Somehow, eventually, he ended up standing in front of Nico and Will’s apartment building.
Percy stared at the buzzer without really understanding why he was there.
Then he pressed it.
A crackling voice answered almost immediately.
“Yeah?”
Percy opened his mouth.
Nothing came out.
There was a pause.
Then Nico’s voice sharpened instantly. “Percy?”
The building door buzzed open.
Percy climbed the stairs mechanically.
Nico opened the apartment door wearing black sweatpants and socks patterned with tiny skulls.
For one second, neither of them moved.
Percy knew what he looked like.
Blood on his sleeves, rainwater dripping onto the floor, eyes burning hollow and wrong.

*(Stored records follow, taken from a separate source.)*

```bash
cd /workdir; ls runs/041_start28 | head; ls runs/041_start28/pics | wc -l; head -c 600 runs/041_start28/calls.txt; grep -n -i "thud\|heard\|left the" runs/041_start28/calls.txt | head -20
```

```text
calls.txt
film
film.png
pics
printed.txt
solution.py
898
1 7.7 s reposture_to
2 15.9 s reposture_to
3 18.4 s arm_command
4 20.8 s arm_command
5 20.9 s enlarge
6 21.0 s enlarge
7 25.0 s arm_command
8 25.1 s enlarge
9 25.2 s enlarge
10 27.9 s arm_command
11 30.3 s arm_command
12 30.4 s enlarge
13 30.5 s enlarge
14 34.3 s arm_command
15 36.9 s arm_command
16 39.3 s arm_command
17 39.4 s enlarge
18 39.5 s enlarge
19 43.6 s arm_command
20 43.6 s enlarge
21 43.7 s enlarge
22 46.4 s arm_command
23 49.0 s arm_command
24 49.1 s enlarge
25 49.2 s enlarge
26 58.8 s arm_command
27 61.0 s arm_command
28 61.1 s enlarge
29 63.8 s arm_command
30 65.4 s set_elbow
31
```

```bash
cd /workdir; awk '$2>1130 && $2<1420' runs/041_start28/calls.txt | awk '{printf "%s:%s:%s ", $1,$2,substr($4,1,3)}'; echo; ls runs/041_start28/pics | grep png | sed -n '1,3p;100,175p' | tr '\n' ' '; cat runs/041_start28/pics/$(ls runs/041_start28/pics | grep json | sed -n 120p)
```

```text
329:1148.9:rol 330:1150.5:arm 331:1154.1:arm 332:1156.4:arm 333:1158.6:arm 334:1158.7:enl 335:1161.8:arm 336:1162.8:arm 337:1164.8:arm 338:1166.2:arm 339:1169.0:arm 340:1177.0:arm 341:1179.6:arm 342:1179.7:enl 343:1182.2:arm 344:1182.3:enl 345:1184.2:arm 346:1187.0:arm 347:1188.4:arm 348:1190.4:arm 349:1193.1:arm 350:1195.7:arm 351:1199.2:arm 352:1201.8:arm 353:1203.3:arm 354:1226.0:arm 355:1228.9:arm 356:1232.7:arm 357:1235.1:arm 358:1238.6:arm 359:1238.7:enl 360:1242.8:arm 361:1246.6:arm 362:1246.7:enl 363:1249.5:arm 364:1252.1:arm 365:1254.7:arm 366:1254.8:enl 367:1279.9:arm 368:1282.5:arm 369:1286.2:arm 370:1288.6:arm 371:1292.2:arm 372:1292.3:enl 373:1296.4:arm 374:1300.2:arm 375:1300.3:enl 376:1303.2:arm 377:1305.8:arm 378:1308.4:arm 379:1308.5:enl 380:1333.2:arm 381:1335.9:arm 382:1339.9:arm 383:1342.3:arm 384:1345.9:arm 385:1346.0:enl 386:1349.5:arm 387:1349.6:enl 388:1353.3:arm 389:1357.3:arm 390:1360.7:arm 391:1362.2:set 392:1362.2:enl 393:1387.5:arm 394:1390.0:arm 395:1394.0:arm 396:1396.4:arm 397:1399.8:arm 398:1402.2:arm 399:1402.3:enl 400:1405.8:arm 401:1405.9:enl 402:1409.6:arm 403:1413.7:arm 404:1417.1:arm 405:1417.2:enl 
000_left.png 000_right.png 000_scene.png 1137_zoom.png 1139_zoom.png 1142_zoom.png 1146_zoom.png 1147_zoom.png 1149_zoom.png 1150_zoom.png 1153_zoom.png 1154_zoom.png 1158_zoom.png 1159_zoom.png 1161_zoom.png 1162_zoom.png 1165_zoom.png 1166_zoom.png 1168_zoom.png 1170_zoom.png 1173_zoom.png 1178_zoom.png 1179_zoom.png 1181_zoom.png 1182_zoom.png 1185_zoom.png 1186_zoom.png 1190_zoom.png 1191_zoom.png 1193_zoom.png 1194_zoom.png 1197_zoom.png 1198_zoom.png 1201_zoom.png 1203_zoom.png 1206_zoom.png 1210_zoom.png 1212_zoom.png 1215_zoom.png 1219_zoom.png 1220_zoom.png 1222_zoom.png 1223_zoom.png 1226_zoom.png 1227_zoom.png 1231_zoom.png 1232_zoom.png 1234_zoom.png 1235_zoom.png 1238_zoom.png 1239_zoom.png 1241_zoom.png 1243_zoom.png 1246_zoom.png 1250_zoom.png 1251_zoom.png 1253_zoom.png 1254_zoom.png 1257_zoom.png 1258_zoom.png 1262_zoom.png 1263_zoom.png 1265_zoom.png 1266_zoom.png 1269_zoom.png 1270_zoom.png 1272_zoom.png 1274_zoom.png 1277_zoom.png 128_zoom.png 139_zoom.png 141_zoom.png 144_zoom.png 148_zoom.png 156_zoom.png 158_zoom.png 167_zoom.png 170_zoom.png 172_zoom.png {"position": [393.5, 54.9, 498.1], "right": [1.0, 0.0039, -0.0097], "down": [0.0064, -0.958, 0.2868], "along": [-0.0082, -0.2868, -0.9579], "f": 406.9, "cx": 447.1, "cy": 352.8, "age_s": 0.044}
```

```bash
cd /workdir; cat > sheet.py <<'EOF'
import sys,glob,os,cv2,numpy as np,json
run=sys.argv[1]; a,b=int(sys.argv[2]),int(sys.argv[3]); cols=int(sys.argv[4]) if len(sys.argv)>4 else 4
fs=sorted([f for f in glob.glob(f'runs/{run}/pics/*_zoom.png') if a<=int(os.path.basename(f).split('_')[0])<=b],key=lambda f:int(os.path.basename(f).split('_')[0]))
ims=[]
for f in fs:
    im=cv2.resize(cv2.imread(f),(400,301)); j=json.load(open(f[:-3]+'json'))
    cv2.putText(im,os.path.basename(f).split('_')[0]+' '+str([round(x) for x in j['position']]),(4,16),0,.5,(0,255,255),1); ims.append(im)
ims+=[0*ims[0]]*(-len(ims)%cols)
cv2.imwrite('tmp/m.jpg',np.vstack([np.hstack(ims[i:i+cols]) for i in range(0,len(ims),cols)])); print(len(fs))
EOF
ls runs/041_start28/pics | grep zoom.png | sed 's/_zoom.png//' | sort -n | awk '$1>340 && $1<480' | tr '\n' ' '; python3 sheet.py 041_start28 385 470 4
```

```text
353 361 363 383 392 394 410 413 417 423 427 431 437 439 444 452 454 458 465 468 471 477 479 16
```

Nico’s expression changed immediately.
“Will,” he called quietly.
Percy swayed and Nico reached forward automatically and grabbed his wrist. Not tight, just enough to steady him.
That nearly broke Percy all by itself.
Will appeared from the kitchen a second later, took one look at Percy, and went pale.
“Oh gods.”
Percy stared at them blankly.
Will stepped closer carefully, like approaching an injured animal. “Percy, are you hurt?”
Percy opened his mouth.
“She died,” he whispered.
Silence.
Not shocked silence.
Not confused silence.
The kind of silence people make when something terrible settles permanently into a room.
Will inhaled sharply.
Nico’s grip tightened slightly around Percy’s wrist.
“She died,” Percy repeated, because maybe they hadn’t understood him the first time. “My mama-”
His voice shattered and his knees gave out, Nico caught him before he hit the floor.
Percy folded instantly, like his body had finally given up pretending it could hold itself together.
“Oh,” Will whispered.
Percy started shaking violently.
“I’ve got you,” Nico said immediately, sounding alarmed now. “Hey, hey, we’ve got you.”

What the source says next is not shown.